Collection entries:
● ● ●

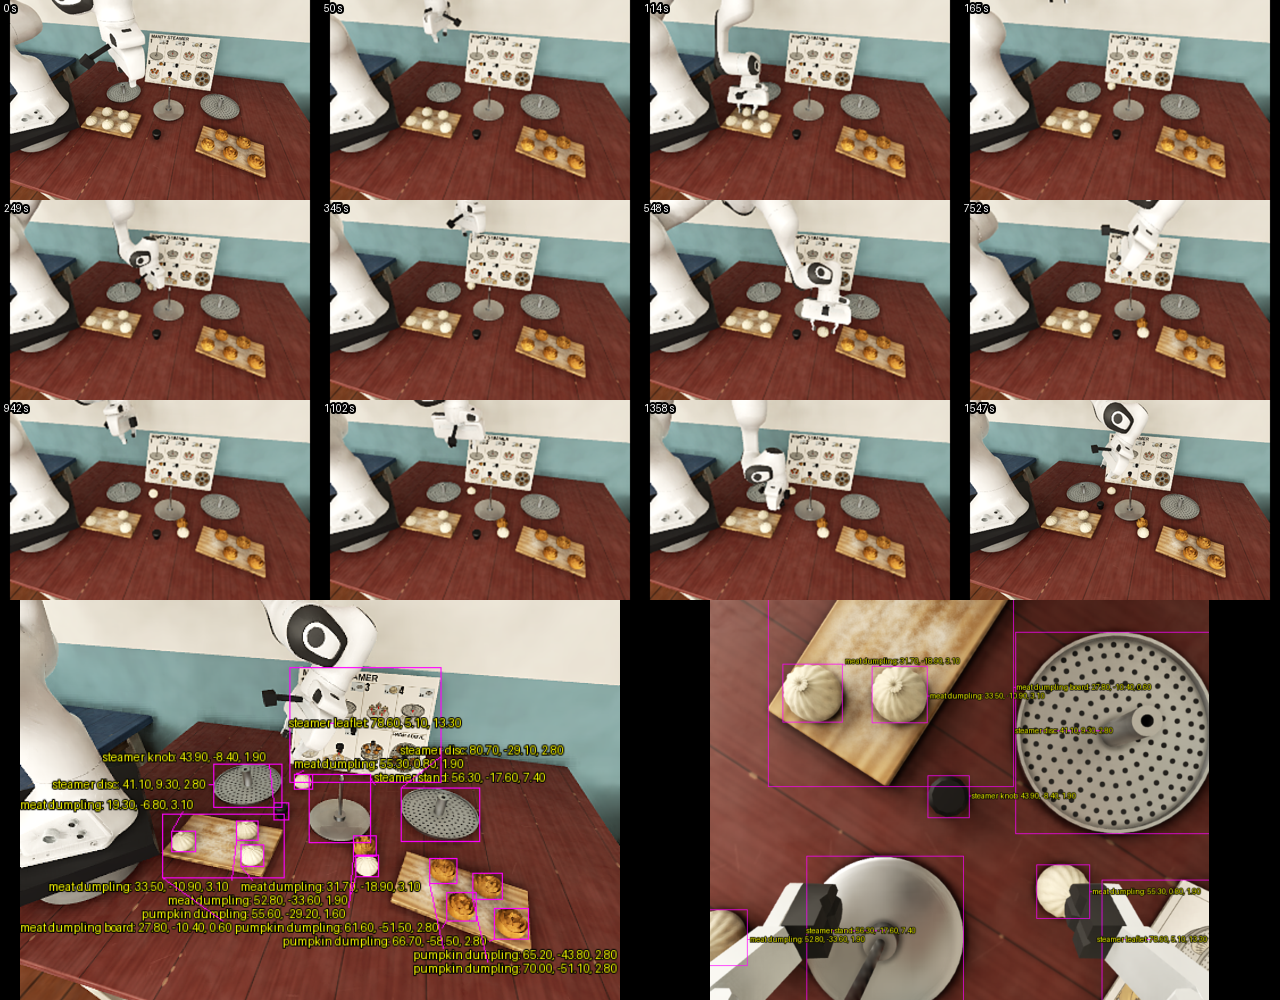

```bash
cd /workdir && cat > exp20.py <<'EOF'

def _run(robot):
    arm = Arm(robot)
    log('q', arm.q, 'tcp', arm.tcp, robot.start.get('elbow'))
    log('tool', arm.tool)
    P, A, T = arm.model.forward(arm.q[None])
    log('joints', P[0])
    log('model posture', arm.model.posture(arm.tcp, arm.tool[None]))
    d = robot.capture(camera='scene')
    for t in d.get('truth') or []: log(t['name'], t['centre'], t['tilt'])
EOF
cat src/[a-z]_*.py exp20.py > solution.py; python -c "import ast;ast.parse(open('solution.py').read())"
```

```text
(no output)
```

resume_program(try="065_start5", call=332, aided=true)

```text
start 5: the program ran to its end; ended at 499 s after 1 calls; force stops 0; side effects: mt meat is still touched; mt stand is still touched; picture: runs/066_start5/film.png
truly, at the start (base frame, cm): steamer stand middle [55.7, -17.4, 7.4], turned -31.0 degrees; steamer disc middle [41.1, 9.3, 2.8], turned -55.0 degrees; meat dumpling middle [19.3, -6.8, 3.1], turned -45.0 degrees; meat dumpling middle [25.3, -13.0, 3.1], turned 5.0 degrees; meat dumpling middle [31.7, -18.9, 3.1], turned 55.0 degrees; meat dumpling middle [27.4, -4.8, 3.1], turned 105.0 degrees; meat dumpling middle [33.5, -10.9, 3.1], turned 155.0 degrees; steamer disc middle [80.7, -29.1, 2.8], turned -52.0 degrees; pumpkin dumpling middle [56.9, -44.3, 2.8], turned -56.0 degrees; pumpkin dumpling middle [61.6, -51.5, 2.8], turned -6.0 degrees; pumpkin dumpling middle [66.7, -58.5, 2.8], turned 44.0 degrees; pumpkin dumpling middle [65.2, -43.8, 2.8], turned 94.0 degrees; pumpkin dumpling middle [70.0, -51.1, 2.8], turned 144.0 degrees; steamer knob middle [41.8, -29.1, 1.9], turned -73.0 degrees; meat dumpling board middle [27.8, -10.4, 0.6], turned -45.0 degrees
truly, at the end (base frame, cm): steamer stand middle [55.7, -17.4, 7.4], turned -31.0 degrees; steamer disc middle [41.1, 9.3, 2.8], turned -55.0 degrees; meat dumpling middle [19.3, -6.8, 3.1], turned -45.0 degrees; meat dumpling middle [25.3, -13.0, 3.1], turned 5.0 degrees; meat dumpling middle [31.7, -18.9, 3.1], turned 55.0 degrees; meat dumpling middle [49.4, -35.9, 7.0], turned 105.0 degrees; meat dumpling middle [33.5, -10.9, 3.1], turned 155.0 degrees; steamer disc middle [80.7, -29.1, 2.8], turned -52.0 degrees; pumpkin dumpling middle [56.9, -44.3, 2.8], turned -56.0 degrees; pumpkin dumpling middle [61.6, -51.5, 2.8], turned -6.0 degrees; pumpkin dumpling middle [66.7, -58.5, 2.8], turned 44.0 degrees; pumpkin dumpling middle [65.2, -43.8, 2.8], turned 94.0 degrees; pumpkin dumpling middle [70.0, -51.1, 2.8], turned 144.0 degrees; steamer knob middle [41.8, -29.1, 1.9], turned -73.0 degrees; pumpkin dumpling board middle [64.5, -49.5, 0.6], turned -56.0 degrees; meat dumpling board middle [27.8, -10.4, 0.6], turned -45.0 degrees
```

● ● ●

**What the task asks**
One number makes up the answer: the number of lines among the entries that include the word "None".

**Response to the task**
2